Is JPMorgan's Loss a Canary in a Coal Mine?
Posted: 05/16/2012 4:49 pm
That sound of
shattered glass you've been hearing is the iconic portrait of Jamie Dimon splintering
as it hits the floor of JPMorgan Chase. As the Good Book says, "Pride
goeth before a fall," and the sleek, silver-haired,
too-smart-for-his-own-good CEO of America's largest bank has been turning every
television show within reach into a confessional booth. Barack Obama's favorite
banker faces losses of $2 billion and
possibly more -- all because of the complex, now-you-see-it-now-you-don't
trading in exotic financial instruments that he has so ardently lobbied
Congress not to regulate.
Once again, doing
God's work -- that is, betting huge sums of money with depositor funds knowing
that you are too big to fail and can count on taxpayers riding to your rescue
if your avarice threatens to take the country down -- has lost some of its
luster. The jewels in Dimon's crown sparkle with a little less grandiosity than
a few days ago, when he ridiculed Paul Volcker's ideas for keeping Wall Street
honest as "infantile."
To find out more about
what this all means, I turned to Simon Johnson, once chief economist of the
International Monetary Fund and now a professor at MIT's Sloan School of
Management and senior fellow at the Peterson Institute for International
Economics. He and his colleague James Kwak founded the now-indispensable
website baselinescenario.com. They co-authored the bestselling book
13
Bankers and a most recent
book, White
House Burning, an account every
citizen should read to understand how the national deficit affects our future.
Bill Moyers: If Chase began to collapse because of
risky betting, would the government be forced to step in again?

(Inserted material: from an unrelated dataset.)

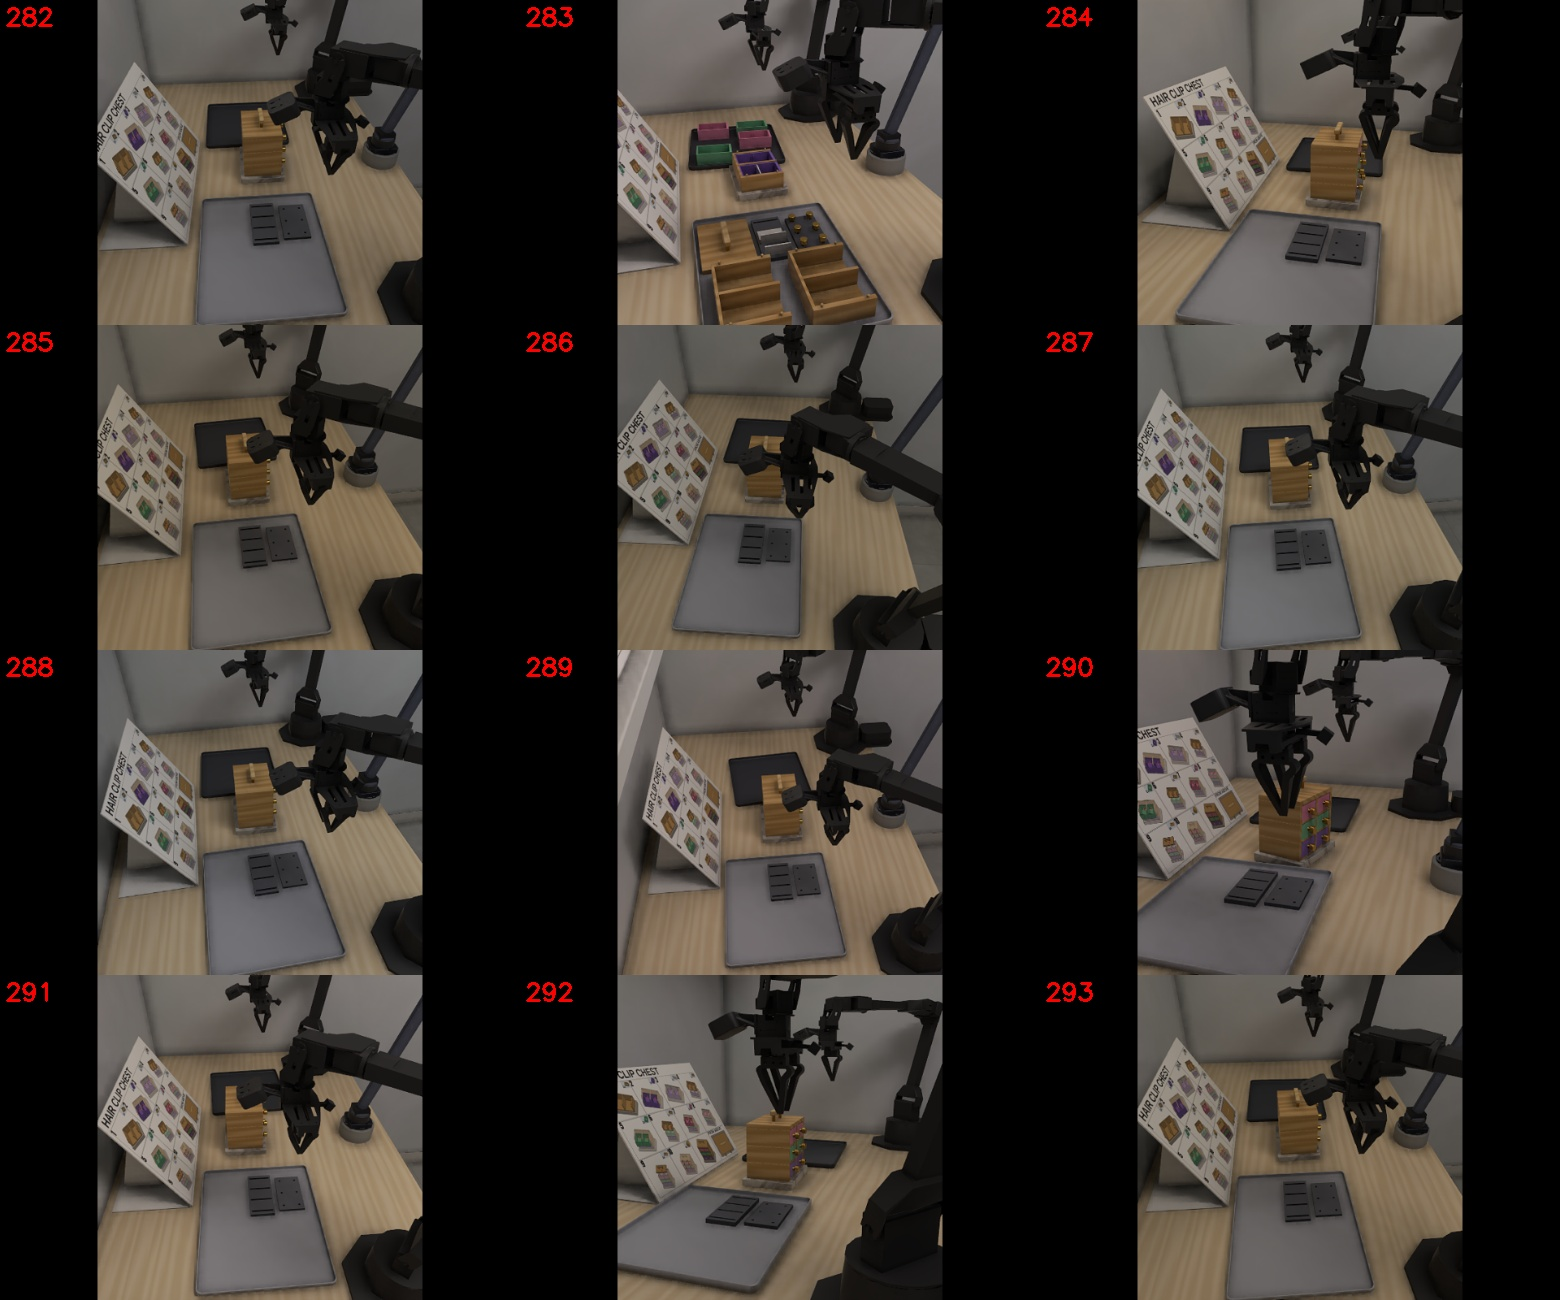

Simon Johnson: Absolutely, Bill. JPMorgan Chase is
too big to fail. Hopefully in the future we can move away from this system, but
right now it is too big. It's about a $2.5 trillion dollar bank in terms of
total assets. That's roughly 20 percent of the U.S. economy, comparing their
assets to our GDP. That's huge. If that bank were to collapse -- I'm not saying
it will -- but if it were to collapse, it would be a shock to the economy
bigger than that of the collapse of Lehman Brothers, and as a result, they
would be protected by the Federal Reserve. They are exactly what's known as too
big to fail.
Moyers: I was just looking at an interview I did with you in February of 2009,
soon after the collapse of 2008 and you said, and I'm quoting, "The signs
that I see... the body language, the words, the op-eds, the testimony, the way
these bankers are treated by certain congressional committees, it makes me feel
very worried. I have a feeling in my stomach that is what I had in other
countries, much poorer countries, countries that were headed into really
difficult economic situations. When there's a small group of people who got you
into a disaster and who are still powerful, you know you need to come in and
break that power and you can't. You're stuck." How do you feel about that
insight now?
Johnson: I'm still nervous, and I think that
the losses that JPMorgan reported -- that CEO Jamie Dimon reported -- and the
way in which they're presented, the fact that they're surprised by it and the
fact that they didn't know they were taking these kinds of risks, the fact that
they lost so much money in a relatively benign moment compared to what we've
seen in the past and what we're likely to see in the future -- all of this
suggests that we are absolutely on the path towards another financial crisis of
the same order of magnitude as the last one.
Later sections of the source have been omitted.